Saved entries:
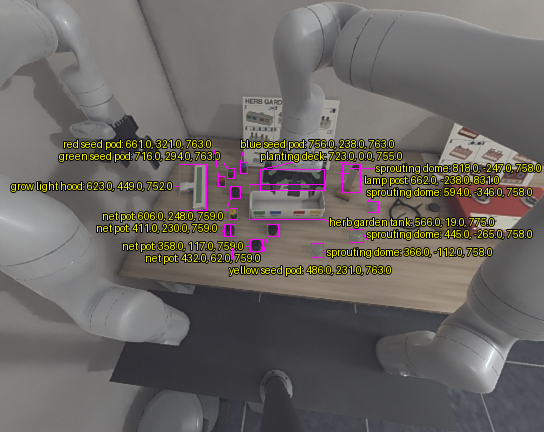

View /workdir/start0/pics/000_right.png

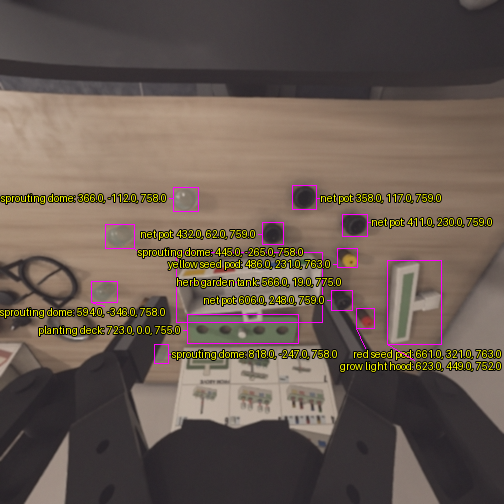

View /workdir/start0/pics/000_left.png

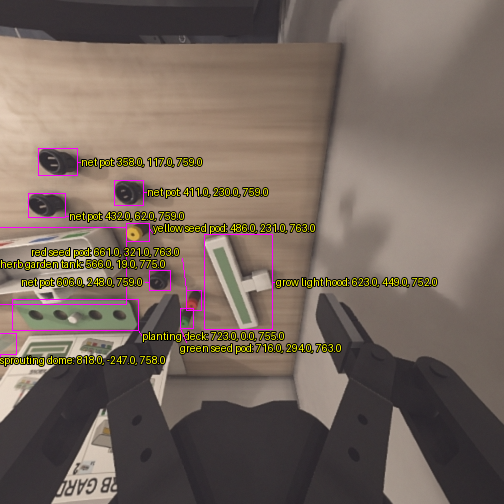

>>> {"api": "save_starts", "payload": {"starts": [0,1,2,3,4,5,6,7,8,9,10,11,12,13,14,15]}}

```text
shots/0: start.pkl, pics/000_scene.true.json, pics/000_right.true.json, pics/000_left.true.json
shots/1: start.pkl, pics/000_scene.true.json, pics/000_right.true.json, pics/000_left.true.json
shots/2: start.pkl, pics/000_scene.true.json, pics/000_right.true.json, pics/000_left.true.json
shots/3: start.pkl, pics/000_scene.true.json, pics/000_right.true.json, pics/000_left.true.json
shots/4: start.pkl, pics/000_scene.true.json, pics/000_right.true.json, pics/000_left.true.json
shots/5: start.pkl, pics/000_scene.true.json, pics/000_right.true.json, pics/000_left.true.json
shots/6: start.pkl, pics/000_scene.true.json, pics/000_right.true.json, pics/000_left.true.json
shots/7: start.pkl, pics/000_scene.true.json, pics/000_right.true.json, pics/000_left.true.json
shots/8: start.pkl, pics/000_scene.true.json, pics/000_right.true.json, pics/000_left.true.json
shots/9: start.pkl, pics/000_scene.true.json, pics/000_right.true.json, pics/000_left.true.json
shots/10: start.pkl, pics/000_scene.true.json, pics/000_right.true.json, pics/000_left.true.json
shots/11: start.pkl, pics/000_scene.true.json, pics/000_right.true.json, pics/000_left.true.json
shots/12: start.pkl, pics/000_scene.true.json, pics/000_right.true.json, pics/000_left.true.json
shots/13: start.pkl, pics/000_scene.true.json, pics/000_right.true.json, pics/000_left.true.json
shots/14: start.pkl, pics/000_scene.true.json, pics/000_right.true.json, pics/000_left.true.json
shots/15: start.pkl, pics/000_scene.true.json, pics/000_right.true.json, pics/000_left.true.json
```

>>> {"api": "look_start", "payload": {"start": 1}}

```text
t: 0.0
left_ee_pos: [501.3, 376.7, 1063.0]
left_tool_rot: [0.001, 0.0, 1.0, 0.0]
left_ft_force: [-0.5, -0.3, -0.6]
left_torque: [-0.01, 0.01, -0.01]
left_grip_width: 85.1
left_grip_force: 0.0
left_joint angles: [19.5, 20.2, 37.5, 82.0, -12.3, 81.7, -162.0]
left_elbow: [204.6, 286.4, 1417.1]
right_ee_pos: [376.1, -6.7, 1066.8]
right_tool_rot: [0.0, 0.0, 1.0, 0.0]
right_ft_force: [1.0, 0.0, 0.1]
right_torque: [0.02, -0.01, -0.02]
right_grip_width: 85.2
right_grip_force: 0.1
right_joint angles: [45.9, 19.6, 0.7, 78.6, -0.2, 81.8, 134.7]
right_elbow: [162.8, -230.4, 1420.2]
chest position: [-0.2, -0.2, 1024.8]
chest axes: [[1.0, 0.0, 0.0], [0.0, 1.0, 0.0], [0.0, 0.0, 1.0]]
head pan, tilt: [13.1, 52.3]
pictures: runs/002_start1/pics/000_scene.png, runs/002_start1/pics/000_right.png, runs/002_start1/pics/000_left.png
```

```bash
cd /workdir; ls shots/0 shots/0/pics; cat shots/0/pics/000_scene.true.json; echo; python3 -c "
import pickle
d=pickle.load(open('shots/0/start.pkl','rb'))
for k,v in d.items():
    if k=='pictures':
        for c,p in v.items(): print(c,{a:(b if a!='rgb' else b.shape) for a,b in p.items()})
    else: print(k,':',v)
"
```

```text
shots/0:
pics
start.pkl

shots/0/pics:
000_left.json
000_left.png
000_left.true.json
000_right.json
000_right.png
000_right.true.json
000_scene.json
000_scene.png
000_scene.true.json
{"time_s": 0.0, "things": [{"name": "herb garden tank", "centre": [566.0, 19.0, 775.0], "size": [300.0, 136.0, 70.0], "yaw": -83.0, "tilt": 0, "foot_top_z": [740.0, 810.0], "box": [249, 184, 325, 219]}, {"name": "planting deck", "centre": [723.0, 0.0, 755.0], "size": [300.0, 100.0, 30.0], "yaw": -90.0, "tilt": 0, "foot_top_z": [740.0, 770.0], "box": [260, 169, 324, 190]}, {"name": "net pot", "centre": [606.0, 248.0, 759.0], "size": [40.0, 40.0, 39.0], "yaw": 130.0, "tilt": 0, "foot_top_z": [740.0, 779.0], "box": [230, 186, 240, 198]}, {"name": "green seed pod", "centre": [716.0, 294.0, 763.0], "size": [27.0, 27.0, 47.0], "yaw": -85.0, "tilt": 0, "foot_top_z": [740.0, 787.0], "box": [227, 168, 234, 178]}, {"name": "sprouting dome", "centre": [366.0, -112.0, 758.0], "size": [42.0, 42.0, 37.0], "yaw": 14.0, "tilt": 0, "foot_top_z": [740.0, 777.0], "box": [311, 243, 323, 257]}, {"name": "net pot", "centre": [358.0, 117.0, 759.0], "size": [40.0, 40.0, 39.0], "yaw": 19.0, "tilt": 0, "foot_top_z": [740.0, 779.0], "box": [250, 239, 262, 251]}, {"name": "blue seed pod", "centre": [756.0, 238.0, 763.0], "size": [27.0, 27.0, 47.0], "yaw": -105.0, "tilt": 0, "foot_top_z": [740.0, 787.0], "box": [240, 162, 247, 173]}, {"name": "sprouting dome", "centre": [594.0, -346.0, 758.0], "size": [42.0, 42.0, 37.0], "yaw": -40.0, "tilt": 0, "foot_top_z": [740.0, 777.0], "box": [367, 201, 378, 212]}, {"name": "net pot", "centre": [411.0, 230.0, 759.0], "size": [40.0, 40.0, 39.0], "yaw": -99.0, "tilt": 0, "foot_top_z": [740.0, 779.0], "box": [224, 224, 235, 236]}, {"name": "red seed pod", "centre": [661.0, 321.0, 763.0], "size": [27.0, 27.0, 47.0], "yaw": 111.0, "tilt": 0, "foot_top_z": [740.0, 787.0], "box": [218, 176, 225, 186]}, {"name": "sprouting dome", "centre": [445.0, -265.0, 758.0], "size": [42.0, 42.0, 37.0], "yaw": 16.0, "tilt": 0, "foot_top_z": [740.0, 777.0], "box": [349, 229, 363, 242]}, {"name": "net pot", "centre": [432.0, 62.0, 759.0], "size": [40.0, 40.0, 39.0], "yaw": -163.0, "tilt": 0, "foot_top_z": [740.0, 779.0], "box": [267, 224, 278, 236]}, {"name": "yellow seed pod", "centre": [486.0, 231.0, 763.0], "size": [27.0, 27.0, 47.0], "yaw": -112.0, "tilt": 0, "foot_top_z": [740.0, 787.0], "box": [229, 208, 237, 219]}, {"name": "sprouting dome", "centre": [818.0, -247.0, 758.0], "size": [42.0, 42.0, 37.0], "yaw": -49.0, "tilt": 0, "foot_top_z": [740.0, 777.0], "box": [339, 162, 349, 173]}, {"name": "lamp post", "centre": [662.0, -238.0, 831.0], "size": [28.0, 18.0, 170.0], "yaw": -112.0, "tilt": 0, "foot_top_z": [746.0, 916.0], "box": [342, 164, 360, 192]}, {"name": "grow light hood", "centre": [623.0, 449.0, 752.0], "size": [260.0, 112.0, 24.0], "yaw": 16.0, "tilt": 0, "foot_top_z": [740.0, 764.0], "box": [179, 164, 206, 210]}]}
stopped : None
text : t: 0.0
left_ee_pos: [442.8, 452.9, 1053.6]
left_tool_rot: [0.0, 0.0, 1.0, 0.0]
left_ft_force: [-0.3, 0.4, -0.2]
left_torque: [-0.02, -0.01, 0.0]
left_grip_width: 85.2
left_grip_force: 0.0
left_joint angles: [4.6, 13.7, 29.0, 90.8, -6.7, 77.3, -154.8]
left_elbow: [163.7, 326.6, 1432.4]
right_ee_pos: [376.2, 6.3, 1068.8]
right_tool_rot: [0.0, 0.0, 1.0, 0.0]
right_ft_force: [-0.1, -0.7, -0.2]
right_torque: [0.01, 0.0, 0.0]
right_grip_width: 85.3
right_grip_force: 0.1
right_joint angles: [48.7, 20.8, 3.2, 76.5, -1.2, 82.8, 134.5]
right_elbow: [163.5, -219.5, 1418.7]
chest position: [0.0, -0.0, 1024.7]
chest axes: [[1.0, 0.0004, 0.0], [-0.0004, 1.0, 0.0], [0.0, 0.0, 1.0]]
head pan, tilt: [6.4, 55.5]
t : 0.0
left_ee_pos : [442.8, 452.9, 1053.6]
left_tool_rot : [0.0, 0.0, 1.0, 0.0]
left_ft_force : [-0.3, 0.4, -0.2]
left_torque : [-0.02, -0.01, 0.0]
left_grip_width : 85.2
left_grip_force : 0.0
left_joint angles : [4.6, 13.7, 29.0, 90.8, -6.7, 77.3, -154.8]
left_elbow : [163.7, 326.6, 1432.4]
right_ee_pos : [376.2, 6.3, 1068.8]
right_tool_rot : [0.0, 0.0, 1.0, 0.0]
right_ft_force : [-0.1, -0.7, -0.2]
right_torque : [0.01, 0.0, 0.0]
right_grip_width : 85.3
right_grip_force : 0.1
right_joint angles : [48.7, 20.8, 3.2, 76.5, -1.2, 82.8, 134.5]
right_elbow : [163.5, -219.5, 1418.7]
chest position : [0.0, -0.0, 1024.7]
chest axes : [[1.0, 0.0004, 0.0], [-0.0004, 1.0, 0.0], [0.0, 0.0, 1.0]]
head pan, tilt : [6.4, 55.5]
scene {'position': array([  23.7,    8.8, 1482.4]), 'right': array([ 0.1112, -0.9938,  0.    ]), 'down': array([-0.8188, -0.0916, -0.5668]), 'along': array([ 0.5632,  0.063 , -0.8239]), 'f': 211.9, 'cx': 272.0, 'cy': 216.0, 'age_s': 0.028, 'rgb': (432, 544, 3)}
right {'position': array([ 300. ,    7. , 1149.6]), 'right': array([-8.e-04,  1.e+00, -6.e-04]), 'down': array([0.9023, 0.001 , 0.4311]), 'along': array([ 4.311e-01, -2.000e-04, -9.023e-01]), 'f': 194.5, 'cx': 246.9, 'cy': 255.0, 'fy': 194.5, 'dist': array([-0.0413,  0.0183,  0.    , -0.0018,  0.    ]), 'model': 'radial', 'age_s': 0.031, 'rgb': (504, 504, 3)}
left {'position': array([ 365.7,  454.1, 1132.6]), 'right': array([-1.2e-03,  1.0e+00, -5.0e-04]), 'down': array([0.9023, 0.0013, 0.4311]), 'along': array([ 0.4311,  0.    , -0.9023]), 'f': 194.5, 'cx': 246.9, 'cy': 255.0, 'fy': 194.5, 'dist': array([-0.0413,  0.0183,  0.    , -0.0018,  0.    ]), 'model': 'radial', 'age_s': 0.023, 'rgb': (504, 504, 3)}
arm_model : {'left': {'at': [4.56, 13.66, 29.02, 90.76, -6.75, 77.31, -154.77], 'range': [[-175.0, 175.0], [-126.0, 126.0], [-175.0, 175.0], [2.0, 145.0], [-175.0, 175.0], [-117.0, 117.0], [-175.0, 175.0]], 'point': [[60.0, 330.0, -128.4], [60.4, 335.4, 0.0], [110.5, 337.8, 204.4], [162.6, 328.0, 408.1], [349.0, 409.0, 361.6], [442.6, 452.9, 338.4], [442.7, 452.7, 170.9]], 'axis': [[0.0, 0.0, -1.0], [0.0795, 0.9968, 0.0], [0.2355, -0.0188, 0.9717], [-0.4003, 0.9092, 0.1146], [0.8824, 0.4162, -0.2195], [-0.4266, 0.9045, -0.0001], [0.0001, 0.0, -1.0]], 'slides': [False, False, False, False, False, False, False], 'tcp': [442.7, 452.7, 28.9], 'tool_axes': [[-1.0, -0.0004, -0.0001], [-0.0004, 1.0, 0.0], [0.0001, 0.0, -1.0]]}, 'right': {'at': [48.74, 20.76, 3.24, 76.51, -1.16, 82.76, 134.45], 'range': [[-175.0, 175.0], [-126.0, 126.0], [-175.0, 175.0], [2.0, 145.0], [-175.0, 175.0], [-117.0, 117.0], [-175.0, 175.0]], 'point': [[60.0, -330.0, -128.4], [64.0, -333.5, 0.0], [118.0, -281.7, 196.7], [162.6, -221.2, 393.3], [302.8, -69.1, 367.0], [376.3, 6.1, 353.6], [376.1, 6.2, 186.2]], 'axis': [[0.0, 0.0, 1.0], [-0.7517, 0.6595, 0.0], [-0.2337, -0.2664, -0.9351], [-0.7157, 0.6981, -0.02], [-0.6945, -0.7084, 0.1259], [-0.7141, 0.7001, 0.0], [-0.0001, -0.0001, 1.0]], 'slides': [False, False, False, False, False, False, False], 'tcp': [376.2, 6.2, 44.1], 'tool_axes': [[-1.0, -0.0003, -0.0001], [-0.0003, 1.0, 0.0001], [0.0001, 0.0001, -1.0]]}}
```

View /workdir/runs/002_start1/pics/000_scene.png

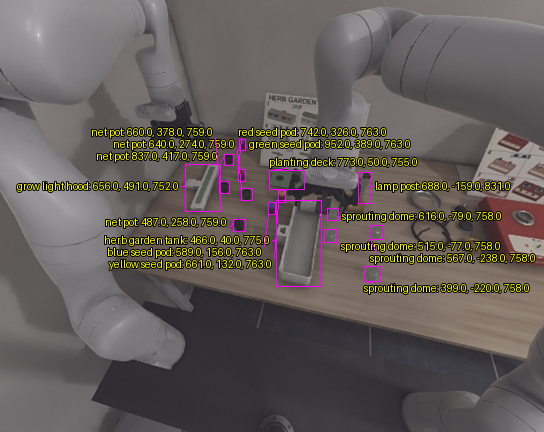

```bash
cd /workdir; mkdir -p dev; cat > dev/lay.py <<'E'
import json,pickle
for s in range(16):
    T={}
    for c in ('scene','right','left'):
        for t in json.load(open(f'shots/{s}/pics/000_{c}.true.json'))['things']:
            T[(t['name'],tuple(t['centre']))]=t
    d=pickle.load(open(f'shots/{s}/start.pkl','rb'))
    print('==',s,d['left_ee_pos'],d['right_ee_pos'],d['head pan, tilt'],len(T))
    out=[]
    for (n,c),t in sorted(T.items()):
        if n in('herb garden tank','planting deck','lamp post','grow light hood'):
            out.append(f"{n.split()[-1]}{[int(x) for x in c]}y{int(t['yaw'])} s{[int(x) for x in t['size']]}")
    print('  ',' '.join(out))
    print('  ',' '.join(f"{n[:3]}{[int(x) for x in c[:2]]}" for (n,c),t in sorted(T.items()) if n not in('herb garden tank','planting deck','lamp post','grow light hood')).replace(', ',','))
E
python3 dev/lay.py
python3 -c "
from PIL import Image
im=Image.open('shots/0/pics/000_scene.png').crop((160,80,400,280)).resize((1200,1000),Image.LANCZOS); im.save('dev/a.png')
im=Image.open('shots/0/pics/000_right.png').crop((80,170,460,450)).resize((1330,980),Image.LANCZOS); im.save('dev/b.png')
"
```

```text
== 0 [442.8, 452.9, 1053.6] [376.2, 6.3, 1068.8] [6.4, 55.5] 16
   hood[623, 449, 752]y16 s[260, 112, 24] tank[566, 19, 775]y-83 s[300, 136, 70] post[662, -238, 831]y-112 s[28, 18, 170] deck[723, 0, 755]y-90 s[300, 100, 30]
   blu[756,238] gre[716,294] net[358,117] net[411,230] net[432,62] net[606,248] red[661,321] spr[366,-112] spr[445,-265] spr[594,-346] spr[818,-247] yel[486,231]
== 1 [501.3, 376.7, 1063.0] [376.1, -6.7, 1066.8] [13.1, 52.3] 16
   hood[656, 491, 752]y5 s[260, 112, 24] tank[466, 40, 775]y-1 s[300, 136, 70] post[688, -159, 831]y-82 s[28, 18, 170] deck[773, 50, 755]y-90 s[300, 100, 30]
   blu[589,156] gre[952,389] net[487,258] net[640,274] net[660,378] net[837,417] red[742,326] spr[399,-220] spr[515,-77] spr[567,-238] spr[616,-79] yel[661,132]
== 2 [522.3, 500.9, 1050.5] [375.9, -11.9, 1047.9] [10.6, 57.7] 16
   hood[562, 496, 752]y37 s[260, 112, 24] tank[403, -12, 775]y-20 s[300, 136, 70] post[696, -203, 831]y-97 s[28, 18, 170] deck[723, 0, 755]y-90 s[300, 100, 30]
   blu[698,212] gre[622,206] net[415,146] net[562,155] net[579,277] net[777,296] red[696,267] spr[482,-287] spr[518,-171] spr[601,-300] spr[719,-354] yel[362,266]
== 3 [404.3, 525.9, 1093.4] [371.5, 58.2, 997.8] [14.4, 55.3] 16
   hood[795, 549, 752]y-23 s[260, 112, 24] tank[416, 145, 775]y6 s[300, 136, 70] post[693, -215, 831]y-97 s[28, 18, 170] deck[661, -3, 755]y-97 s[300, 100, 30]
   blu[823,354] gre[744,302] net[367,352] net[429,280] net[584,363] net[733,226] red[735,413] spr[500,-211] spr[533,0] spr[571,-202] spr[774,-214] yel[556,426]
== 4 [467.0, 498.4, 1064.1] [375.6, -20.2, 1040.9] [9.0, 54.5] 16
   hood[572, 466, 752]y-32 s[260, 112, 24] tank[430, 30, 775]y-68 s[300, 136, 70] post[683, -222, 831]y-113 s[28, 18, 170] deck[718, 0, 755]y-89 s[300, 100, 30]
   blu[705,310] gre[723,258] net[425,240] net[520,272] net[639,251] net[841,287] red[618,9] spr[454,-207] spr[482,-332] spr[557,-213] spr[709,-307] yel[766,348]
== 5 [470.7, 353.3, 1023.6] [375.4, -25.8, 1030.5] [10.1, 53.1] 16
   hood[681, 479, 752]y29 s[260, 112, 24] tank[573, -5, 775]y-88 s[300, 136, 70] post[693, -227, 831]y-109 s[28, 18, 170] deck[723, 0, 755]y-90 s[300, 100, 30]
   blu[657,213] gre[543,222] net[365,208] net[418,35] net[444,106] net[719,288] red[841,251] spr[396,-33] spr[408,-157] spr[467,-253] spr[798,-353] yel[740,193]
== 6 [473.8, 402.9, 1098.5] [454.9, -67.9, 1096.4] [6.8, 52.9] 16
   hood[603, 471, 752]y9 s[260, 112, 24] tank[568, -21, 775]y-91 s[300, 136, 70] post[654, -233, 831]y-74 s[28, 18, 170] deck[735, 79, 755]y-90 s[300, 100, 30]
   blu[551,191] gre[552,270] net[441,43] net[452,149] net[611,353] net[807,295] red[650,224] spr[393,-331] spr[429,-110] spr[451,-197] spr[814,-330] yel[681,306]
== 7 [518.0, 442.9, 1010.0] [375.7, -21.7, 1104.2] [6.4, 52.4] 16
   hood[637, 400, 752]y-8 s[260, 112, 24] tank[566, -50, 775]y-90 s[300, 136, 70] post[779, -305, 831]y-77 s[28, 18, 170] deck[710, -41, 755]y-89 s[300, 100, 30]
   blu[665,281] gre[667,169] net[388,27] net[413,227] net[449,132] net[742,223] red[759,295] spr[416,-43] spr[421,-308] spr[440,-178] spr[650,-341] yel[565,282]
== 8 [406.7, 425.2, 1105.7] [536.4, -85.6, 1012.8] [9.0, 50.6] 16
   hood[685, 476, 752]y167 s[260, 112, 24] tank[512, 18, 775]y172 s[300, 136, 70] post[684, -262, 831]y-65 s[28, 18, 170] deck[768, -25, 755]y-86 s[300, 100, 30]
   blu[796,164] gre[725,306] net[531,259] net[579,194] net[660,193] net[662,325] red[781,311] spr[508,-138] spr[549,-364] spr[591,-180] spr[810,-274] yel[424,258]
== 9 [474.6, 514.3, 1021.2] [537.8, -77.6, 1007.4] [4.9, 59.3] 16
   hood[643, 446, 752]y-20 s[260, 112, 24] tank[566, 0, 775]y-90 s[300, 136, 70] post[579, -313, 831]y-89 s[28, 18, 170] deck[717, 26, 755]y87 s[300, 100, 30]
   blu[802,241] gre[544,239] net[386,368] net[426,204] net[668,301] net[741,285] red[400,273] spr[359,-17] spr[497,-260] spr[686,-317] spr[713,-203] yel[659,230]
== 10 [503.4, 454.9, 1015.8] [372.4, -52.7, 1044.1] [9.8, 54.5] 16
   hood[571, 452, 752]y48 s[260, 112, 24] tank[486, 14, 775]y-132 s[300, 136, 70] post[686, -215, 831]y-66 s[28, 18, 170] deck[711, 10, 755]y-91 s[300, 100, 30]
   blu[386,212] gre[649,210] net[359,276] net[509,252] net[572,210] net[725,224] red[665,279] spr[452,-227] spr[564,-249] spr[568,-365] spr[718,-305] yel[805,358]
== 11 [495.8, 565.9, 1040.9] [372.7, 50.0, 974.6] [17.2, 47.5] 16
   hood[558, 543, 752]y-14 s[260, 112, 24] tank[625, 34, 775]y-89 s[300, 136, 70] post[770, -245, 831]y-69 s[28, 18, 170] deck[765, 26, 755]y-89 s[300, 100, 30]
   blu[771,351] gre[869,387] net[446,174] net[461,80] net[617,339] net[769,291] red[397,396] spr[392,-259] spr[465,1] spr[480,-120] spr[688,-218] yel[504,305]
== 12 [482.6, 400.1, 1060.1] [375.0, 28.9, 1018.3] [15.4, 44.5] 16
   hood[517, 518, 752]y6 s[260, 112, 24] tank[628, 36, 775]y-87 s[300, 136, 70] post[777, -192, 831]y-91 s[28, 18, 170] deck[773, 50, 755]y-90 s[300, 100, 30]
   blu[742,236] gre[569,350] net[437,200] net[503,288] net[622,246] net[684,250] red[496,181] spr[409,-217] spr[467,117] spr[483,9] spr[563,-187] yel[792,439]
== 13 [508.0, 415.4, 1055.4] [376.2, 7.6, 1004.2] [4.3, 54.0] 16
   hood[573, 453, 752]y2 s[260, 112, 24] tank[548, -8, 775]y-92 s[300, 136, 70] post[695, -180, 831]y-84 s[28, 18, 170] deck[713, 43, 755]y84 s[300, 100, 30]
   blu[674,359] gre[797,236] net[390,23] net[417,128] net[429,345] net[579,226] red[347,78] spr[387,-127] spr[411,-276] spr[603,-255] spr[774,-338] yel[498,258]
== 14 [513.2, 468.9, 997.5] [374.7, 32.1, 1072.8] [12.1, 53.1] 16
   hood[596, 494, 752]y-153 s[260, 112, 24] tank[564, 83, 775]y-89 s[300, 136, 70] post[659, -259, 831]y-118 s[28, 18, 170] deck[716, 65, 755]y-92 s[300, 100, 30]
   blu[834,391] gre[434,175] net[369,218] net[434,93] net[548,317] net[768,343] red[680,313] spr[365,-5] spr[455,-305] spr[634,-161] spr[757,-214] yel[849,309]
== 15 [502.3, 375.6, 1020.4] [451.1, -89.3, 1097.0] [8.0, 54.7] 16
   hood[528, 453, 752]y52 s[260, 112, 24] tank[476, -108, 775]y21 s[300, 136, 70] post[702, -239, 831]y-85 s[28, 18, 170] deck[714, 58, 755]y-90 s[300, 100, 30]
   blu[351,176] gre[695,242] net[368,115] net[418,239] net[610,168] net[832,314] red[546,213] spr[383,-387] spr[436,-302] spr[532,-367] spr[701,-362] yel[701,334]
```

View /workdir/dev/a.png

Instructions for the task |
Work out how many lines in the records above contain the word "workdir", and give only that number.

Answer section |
6